Kjetil Kolbjornsrud/Shutterstock.com

The Wasted Workday

Workers report spending more than half of their time at the office on emails, meetings, and tasks not laid out in job descriptions.

We know Americans spend a lot of time at the office. According to the American Time Use Survey , we spend 8.7 hours at work on an average work day. Each year, we work roughly 1,790 hours, which is just slightly higher than the OECD average.

But what happens during the nine hours we spend in the office? While every job includes some tasks that are not part of the job description, there's a discrepancy between our titles and what we spend our time doing at the office. How much time do we spend at meetings or writing emails, and how much doing what we perceive to be our actual jobs?

A new survey from AtTask conducted by Harris Poll found that U.S. employees at large-sized companies (1,000 employees or more) only spend 45 percent of their time on primary job duties. So what about the other 55 percent of the time? Their respondents reported spending 14 percent of their workweek on email (which is believable, as 91 percent reported that they use email to communicate with their team). The other 40 percent of their working hours were spent on meetings, administrative tasks, and "interruptions." So the most frustrating workdays are when all of the above prevent a worker from doing their jobs—and nothing gets done.

And that's not to mention the time spent not working at work : one survey reported that the average time spend doing private activities is 1.5 to three hours a day. ComScore reported that this Cyber Monday—despite it being a workday—was the heaviest online spending day in history at $2 billion. According to IBM Digital Analytics , 46 percent of Cyber Monday sales happened between 9 a.m. and 5 p.m. ET.

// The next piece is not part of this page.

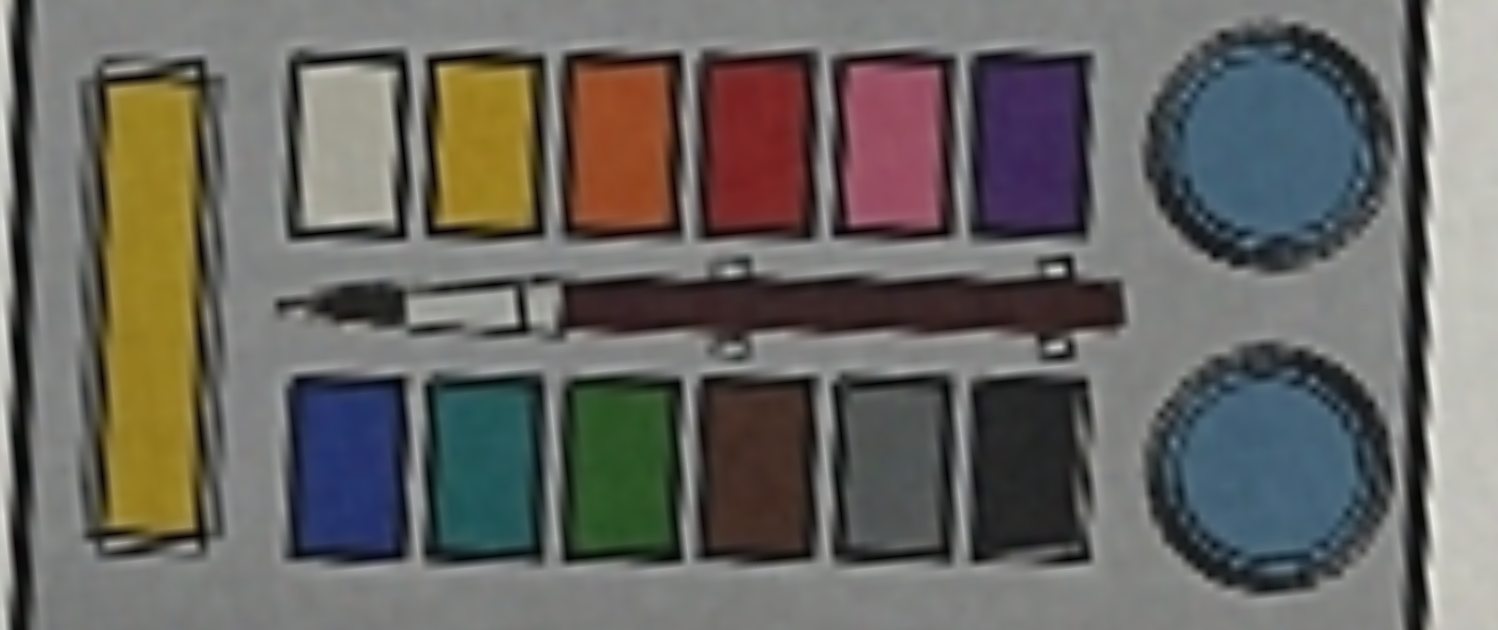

Cyber Monday 2014 Sales by Hour

IBM Digital Analytics Benchmark

But is 100 percent productivity even possible, or healthy? The answer is probably no. Research shows that taking regular breaks from work improves creativity and productivity. A nap can also help . And meetings and emails? Inevitable, though better email and meeting habits could help. 59 percent of those surveyed by AtTask reported that they thought meetings were the most wasteful parts of their workday—but standing meetings and data mining are here to help. Now if we can just make the right incentive scheme for those who email the entire company to stop, we'd waste less time on that too. Perhaps what we need is a position that exclusively involves email: someone or something (software) to call out email abusers and keep everyone else in line too.